Una vez hecho el torniquete, me dispuse a ir directamente al consultorio de don Tomás, que estaba en la que hoy se llama “la replaceta del médico”. Para ello subí por la cuesta de las eras , crucé por detrás de la torre y llegué al consultorio. Hay que decir que el recorrido fue de unos dos kilómetros y todo cuesta arriba.

Entretanto no tenía fuertes dolores, pero vi que mi dedo se iba poniendo negro, con lo cual me reafirmé en la idea de que, efectivamente, había sido una víbora lo que me había picado.

El médico no estaba en el consultorio, pues había salido y tardaría en volver. Con esta noticia me sentí desamparado y decidí acudir a mi casa en la calle santa Bárbara.

Estaba mi madre en la calle charlando plácidamente con algunas vecinas, cuando aparecí por allí con mi dedo ennegrecido y le dije a mi madre que me había picado una víbora. Ella me dijo: “¡A ver ese dedo!”. Y acto seguido me deshizo la atadura del alambre. Para mi sorpresa, inmediatamente el dedo se puso de un delicioso color sonrosado. Ante esta evidencia, se vino a tierra mi hipótesis sobre el tipo de picadura y solo se me ocurrió pensar: menos mal que no estaba el médico, porque se hubiera reído de mí.

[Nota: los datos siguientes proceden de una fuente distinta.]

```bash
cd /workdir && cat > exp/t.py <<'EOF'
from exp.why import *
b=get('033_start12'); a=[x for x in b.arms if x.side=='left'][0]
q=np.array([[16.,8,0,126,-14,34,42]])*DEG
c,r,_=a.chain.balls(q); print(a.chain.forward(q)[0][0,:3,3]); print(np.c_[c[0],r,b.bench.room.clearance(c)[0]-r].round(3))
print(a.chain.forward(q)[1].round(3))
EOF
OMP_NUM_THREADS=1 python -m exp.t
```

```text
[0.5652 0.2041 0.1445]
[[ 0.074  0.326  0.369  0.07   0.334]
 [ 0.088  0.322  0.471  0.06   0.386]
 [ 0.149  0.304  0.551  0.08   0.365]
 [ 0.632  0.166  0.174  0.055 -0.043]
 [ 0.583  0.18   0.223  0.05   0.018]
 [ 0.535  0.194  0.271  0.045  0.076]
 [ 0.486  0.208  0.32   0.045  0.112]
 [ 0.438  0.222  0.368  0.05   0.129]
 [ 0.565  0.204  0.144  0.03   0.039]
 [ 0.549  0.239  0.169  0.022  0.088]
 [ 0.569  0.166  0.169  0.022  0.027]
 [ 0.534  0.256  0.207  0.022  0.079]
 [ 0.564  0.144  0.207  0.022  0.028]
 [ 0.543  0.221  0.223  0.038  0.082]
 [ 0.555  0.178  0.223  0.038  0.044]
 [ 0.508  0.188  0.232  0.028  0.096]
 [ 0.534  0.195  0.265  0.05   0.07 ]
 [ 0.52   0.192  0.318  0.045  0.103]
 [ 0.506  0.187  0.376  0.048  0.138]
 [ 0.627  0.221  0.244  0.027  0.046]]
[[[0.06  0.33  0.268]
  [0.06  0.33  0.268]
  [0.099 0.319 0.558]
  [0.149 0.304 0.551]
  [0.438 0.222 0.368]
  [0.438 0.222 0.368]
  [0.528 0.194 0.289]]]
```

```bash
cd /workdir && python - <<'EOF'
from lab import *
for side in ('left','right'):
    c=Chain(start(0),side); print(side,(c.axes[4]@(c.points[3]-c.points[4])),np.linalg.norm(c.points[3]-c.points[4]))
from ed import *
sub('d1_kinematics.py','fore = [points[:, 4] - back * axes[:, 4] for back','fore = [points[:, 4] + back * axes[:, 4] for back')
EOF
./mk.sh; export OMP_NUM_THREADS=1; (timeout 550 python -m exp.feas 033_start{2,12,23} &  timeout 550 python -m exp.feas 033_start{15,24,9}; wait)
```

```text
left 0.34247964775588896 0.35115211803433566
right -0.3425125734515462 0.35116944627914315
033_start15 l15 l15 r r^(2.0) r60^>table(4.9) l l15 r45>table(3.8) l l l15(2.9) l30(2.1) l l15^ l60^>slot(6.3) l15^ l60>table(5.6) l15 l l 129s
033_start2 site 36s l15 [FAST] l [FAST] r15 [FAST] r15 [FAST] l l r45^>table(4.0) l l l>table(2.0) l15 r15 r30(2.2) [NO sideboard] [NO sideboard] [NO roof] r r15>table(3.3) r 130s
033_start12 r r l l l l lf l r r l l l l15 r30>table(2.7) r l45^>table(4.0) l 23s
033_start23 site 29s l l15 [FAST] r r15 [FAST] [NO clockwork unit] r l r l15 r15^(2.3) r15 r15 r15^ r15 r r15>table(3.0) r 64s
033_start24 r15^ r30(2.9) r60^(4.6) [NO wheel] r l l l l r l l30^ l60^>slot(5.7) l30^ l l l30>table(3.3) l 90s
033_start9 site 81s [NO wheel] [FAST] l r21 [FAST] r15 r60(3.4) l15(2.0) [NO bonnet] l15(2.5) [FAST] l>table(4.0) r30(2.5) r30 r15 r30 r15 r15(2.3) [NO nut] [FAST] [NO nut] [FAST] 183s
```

Con los años he sabido que, por mi errónea teoría sobre las serpientes, no me jugué el dedo de milagro, ya que llevé el torniquete bastante más de media hora. Suerte tuve de que el cierre de la circulación no debía de ser total, por lo poco adaptable que era el cable telefónico.

El susto de aquel día fue morrocotudo y recuerdo aún cada detalle; sin embargo se ve que no me traumatizó el cerebro, porque seguí con mis costumbres de pesca como si nada hubiera pasado.

La conclusión que saqué finalmente es que la serpiente en realidad era de río y un dedo moviéndose en el agua debió de parecerle un pececillo y simplemente quiso merendárselo. La sorpresa que debió de llevarse la culebra al ver la reacción del “pececillo” también debió de ser notable. Puede que en el futuro, si salió viva del susto, se volviera vegetariana.

jueves, 4 de diciembre de 2008

La historia se repite

Contaba mi padre que en el Congreso de los Diputados había uno del que nadie sabía como tenía la voz o incluso si era mudo, ya que nunca decía nada, fuera cual fuera el tema debatido. Esto le daba cierto aire de persona inteligente, ya que se suele presuponer que si alguien habla poco es porque tiene pensamientos profundos.

Por fin un día pidió permiso para hablar y, ante el silencio y la expectación general, se levantó y dijo:

“¡Por favor, cierren esa ventana de ahí, que entra un poco de frío!”.

Podemos imaginar la cara de asombro que pusieron todos y creo que a partir de aquella sesión al diputado silencioso ya no le consideraron tan inteligente como hasta entonces.

He oído decir que en Congreso actual hay un elevado número de diputados silenciosos, pero ahora no es por falta ni sobra de inteligencia, sino por otras razones, que todos conocemos.

Otra de silenciosos


Hubo una época en que las sesiones nocturnas de festejo de las parejas de novios consistían en reunirse ambos, junto con algunos familiares de la novia, alrededor del fuego, después de cenar. “Allí, en plácido sosiego y armonía incomparable, pasan un rato agradable juntos al amor del fuego”. (Decía al respecto el poeta).

Los presentes iban contando sus cosas, mientras el perro atraído por las llamas y ajeno lógicamente a la conversación, aprovechaba para echarse una buena cabezadilla.

Uno de aquellos novios al que Dios no había dotado ni siquiera con regular facilidad de palabra, se pasaba sesiones enteras sin abrir la boca, hasta que un día, de repente, la abrió y dijo:

“Hablando de todo un poco, aunque les cambie la conversación... ¡Que coj... más majos tiene ese perro!”

Los padres de la novia debieron pensar: “¡Vaya cacho de novio que tiene nuestra hija!”

Y yo, por mi cuenta, añado: ¡Cuando un silencioso pertinaz dice algo de repente, cuidado con él, que seguro que no dice alguna frase lapidaria, sino simplemente cualquier parida!